Jan Eliasson, Deputy Secretary-General, described the genocide in Rwanda as one of the “darkest chapters in human history” and said the world remembered with heavy hearts the international community’s collective failure to recognize and act on the warning signs of genocide. Through the events in Rwanda, the world had seen that genocide was not a single event, but rather a process developing over time and requiring planning and resources. That reality meant that genocide could be prevented with information and mobilization, as well as courage and political will.
“We must do more as a community of nations and as global citizens if we are going to live up to the promise of ‘never again’ and act upon our collective responsibility to protect,” he said.
Eugène-Richard Gasana ( Rwanda) stressed the need for “historical clarity” regarding the events in Rwanda, saying it was the world’s duty to remember that the genocide had been carried out due to systemic indifference. In the case of his country’s suffering, it was not a lack of information or resources that prevented action, but a lack of political will that left the international community paralysed in the face of the atrocities.

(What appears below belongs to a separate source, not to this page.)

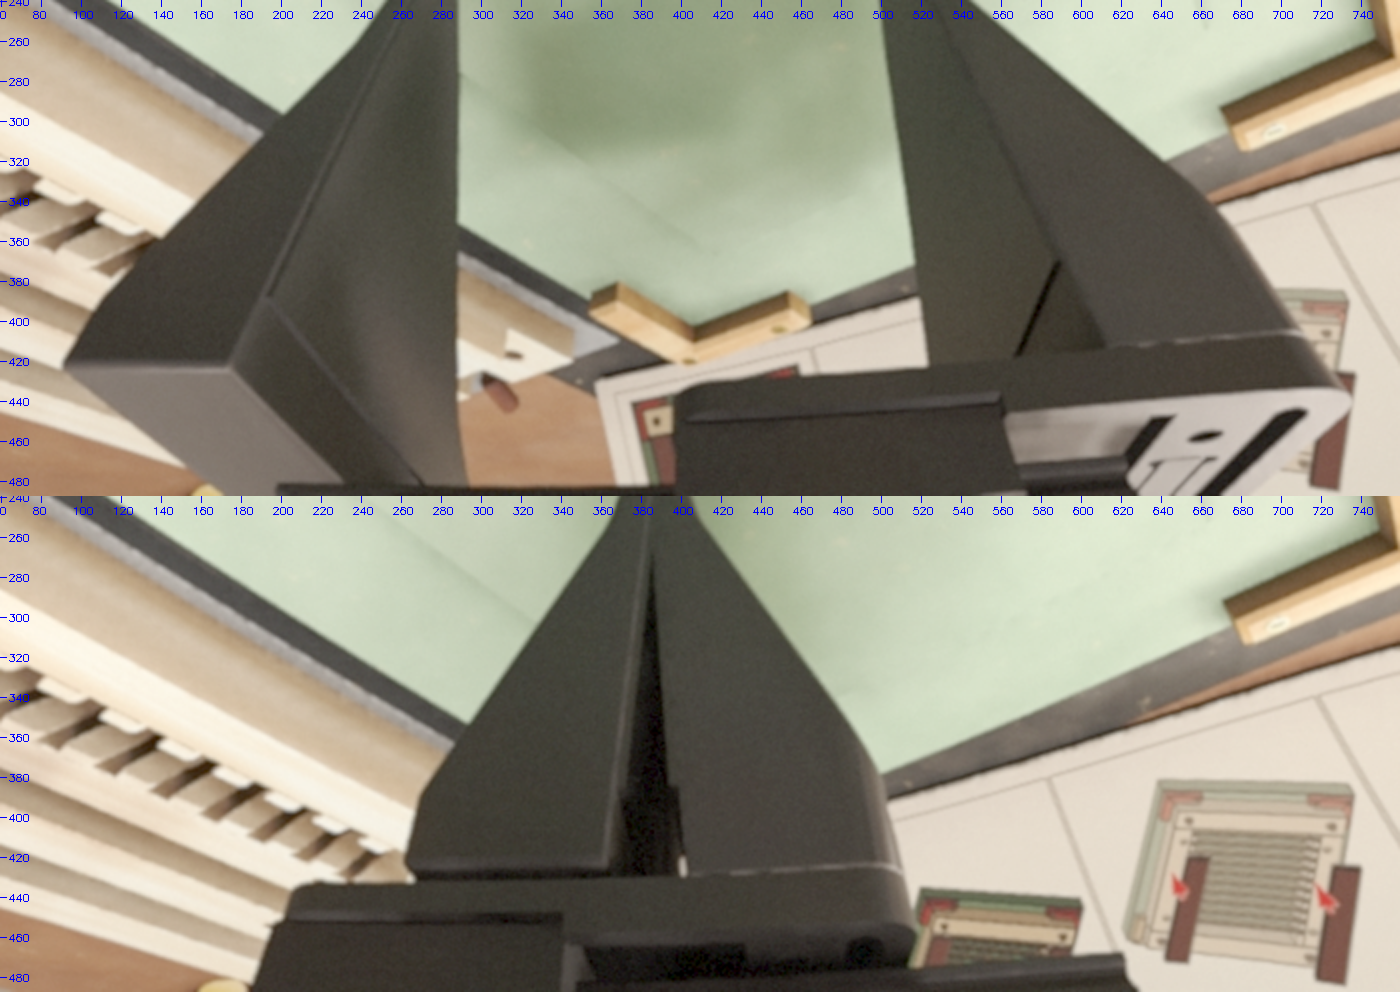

He continued, saying recent events in the Central African Republic, Syria and South Sudan could convince many that the United Nations was still struggling to match its normative principles with realities on the ground, and that the prevention of mass atrocities still had a long way to go.
Colin Keating ( New Zealand) was President of the Council in 1994 and said his country apologized for the international community’s failure and asked that New Zealand’s apology be formally inscribed in the records of the Security Council.
He continued, warning that if the international community truly wanted prevention to work, there must be political, operational and financial mechanisms for the Council and the wider United Nations system to achieve better outcomes…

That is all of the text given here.